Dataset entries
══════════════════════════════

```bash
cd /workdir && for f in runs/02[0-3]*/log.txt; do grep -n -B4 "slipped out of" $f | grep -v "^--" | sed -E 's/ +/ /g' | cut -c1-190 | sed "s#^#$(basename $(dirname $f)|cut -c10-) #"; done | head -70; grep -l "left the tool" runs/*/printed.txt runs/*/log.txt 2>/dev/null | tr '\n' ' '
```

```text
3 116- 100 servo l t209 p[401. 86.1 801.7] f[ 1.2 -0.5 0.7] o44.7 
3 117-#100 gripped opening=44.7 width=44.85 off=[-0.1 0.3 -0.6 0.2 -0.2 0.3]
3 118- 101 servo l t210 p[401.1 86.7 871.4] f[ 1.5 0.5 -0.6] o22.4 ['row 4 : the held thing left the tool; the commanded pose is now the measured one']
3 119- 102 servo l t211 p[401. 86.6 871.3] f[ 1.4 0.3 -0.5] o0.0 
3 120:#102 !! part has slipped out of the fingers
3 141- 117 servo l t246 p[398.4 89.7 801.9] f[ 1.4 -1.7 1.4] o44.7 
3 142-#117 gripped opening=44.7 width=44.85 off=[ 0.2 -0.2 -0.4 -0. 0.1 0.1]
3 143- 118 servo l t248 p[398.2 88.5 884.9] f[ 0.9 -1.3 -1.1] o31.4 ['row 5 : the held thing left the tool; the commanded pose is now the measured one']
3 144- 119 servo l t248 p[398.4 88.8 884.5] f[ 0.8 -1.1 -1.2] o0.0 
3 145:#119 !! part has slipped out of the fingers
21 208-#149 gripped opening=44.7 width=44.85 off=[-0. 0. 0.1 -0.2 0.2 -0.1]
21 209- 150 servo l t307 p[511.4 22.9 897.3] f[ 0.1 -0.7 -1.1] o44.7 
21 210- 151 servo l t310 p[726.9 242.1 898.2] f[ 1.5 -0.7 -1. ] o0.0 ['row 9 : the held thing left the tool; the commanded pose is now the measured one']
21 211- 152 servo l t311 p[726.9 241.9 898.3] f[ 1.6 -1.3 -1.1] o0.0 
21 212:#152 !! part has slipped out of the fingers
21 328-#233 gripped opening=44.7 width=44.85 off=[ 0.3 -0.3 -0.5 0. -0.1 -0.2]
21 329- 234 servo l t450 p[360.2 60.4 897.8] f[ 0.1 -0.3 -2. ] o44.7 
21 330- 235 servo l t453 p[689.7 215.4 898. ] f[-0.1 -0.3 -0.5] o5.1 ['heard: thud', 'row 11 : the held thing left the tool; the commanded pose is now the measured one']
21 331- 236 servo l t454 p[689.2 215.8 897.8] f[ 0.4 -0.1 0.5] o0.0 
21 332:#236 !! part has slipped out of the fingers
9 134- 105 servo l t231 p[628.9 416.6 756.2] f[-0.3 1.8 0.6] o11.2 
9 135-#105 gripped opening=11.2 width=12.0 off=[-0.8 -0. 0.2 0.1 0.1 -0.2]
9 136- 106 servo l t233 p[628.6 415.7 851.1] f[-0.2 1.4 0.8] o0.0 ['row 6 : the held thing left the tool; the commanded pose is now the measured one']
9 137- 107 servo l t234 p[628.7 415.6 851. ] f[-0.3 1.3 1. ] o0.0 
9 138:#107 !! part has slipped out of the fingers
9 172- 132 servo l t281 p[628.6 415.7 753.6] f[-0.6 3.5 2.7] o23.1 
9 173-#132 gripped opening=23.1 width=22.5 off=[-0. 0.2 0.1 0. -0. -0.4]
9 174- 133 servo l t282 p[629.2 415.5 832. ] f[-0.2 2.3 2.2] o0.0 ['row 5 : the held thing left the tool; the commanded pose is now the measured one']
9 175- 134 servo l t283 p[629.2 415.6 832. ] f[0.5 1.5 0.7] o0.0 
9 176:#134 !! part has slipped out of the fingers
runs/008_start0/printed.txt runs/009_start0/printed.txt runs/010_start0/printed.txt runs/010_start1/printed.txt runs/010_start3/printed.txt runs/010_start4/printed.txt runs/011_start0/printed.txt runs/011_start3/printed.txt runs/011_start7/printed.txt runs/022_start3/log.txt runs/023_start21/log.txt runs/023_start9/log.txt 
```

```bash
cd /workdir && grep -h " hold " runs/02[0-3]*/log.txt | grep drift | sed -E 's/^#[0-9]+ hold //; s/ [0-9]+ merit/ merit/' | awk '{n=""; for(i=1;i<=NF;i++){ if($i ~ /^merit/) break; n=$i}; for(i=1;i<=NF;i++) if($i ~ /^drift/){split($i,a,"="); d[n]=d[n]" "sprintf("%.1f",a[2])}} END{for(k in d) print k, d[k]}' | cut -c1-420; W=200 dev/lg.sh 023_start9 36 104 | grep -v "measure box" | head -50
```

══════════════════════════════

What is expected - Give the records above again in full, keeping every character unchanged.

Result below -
```bash
cd /workdir && for f in runs/02[0-3]*/log.txt; do grep -n -B4 "slipped out of" $f | grep -v "^--" | sed -E 's/ +/ /g' | cut -c1-190 | sed "s#^#$(basename $(dirname $f)|cut -c10-) #"; done | head -70; grep -l "left the tool" runs/*/printed.txt runs/*/log.txt 2>/dev/null | tr '\n' ' '
```

```text
3 116- 100 servo l t209 p[401. 86.1 801.7] f[ 1.2 -0.5 0.7] o44.7 
3 117-#100 gripped opening=44.7 width=44.85 off=[-0.1 0.3 -0.6 0.2 -0.2 0.3]
3 118- 101 servo l t210 p[401.1 86.7 871.4] f[ 1.5 0.5 -0.6] o22.4 ['row 4 : the held thing left the tool; the commanded pose is now the measured one']
3 119- 102 servo l t211 p[401. 86.6 871.3] f[ 1.4 0.3 -0.5] o0.0 
3 120:#102 !! part has slipped out of the fingers
3 141- 117 servo l t246 p[398.4 89.7 801.9] f[ 1.4 -1.7 1.4] o44.7 
3 142-#117 gripped opening=44.7 width=44.85 off=[ 0.2 -0.2 -0.4 -0. 0.1 0.1]
3 143- 118 servo l t248 p[398.2 88.5 884.9] f[ 0.9 -1.3 -1.1] o31.4 ['row 5 : the held thing left the tool; the commanded pose is now the measured one']
3 144- 119 servo l t248 p[398.4 88.8 884.5] f[ 0.8 -1.1 -1.2] o0.0 
3 145:#119 !! part has slipped out of the fingers
21 208-#149 gripped opening=44.7 width=44.85 off=[-0. 0. 0.1 -0.2 0.2 -0.1]
21 209- 150 servo l t307 p[511.4 22.9 897.3] f[ 0.1 -0.7 -1.1] o44.7 
21 210- 151 servo l t310 p[726.9 242.1 898.2] f[ 1.5 -0.7 -1. ] o0.0 ['row 9 : the held thing left the tool; the commanded pose is now the measured one']
21 211- 152 servo l t311 p[726.9 241.9 898.3] f[ 1.6 -1.3 -1.1] o0.0 
21 212:#152 !! part has slipped out of the fingers
21 328-#233 gripped opening=44.7 width=44.85 off=[ 0.3 -0.3 -0.5 0. -0.1 -0.2]
21 329- 234 servo l t450 p[360.2 60.4 897.8] f[ 0.1 -0.3 -2. ] o44.7 
21 330- 235 servo l t453 p[689.7 215.4 898. ] f[-0.1 -0.3 -0.5] o5.1 ['heard: thud', 'row 11 : the held thing left the tool; the commanded pose is now the measured one']
21 331- 236 servo l t454 p[689.2 215.8 897.8] f[ 0.4 -0.1 0.5] o0.0 
21 332:#236 !! part has slipped out of the fingers
9 134- 105 servo l t231 p[628.9 416.6 756.2] f[-0.3 1.8 0.6] o11.2 
9 135-#105 gripped opening=11.2 width=12.0 off=[-0.8 -0. 0.2 0.1 0.1 -0.2]
9 136- 106 servo l t233 p[628.6 415.7 851.1] f[-0.2 1.4 0.8] o0.0 ['row 6 : the held thing left the tool; the commanded pose is now the measured one']
9 137- 107 servo l t234 p[628.7 415.6 851. ] f[-0.3 1.3 1. ] o0.0 
9 138:#107 !! part has slipped out of the fingers
9 172- 132 servo l t281 p[628.6 415.7 753.6] f[-0.6 3.5 2.7] o23.1 
9 173-#132 gripped opening=23.1 width=22.5 off=[-0. 0.2 0.1 0. -0. -0.4]
9 174- 133 servo l t282 p[629.2 415.5 832. ] f[-0.2 2.3 2.2] o0.0 ['row 5 : the held thing left the tool; the commanded pose is now the measured one']
9 175- 134 servo l t283 p[629.2 415.6 832. ] f[0.5 1.5 0.7] o0.0 
9 176:#134 !! part has slipped out of the fingers
runs/008_start0/printed.txt runs/009_start0/printed.txt runs/010_start0/printed.txt runs/010_start1/printed.txt runs/010_start3/printed.txt runs/010_start4/printed.txt runs/011_start0/printed.txt runs/011_start3/printed.txt runs/011_start7/printed.txt runs/022_start3/log.txt runs/023_start21/log.txt runs/023_start9/log.txt 
```

```bash
cd /workdir && grep -h " hold " runs/02[0-3]*/log.txt | grep drift | sed -E 's/^#[0-9]+ hold //; s/ [0-9]+ merit/ merit/' | awk '{n=""; for(i=1;i<=NF;i++){ if($i ~ /^merit/) break; n=$i}; for(i=1;i<=NF;i++) if($i ~ /^drift/){split($i,a,"="); d[n]=d[n]" "sprintf("%.1f",a[2])}} END{for(k in d) print k, d[k]}' | cut -c1-420; W=200 dev/lg.sh 023_start9 36 104 | grep -v "measure box" | head -50
```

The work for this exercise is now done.